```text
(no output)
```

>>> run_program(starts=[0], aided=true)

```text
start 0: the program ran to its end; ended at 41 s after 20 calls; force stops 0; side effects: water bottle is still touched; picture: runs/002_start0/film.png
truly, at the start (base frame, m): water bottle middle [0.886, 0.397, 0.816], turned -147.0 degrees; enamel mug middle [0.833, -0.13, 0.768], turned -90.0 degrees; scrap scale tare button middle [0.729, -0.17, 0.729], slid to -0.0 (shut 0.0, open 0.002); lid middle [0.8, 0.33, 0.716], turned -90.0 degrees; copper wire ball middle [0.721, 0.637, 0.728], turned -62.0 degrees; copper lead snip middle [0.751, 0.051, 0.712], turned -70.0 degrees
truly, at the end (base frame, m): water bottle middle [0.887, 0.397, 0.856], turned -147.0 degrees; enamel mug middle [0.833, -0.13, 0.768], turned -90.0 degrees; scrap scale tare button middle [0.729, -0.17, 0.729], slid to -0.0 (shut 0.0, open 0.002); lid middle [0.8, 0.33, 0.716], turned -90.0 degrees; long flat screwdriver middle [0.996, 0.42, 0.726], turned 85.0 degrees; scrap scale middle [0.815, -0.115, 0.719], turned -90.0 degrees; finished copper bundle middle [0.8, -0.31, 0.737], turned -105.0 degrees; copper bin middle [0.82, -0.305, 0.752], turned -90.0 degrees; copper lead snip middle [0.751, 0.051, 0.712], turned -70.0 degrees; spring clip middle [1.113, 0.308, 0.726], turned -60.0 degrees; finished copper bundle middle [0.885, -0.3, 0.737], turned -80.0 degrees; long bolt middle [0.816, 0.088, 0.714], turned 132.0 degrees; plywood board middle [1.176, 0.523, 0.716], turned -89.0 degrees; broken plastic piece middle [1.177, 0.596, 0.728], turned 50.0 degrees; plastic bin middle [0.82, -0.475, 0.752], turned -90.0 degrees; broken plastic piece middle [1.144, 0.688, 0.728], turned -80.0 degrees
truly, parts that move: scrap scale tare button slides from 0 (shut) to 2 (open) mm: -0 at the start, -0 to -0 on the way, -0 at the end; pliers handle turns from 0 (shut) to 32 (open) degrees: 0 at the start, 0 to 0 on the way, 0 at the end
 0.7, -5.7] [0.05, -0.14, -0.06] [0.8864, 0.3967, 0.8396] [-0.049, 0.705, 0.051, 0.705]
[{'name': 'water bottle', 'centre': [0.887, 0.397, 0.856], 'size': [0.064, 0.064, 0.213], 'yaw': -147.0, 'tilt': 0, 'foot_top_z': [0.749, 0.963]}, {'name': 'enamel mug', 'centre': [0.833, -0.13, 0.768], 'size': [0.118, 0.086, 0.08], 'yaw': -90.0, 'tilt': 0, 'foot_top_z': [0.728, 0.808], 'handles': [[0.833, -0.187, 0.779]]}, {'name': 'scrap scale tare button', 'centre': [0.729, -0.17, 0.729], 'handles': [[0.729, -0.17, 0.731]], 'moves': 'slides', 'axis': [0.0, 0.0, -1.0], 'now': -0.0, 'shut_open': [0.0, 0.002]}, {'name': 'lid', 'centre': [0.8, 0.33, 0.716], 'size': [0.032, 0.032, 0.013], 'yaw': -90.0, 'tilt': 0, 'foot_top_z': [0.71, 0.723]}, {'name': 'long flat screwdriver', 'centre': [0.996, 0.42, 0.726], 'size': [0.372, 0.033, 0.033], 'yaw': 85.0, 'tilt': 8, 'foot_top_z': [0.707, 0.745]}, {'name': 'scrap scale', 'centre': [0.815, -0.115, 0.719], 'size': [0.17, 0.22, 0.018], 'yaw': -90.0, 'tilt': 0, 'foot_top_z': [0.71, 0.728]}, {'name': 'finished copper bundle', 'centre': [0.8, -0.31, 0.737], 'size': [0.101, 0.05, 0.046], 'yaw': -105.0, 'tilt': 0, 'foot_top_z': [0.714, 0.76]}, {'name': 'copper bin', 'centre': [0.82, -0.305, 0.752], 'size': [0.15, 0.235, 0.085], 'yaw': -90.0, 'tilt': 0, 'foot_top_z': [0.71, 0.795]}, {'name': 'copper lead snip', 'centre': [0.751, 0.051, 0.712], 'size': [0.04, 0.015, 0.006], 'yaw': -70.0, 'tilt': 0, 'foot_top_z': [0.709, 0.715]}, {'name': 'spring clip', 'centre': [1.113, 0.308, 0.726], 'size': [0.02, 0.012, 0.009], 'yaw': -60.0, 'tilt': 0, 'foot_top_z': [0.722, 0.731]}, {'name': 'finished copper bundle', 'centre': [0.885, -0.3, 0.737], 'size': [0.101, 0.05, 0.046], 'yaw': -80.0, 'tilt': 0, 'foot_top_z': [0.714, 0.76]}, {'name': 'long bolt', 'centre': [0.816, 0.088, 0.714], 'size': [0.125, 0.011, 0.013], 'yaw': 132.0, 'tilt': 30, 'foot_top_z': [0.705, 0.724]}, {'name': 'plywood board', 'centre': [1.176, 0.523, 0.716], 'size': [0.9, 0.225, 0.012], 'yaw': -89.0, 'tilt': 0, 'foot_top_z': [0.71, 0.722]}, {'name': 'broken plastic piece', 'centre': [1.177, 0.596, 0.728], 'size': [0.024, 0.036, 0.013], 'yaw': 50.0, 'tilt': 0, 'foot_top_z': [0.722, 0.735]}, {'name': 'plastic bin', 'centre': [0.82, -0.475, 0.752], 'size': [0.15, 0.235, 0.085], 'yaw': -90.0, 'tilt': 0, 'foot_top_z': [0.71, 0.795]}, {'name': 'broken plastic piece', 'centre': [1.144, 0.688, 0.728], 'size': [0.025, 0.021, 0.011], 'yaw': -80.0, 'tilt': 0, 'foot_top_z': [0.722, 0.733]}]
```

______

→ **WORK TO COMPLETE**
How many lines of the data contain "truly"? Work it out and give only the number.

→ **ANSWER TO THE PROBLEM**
3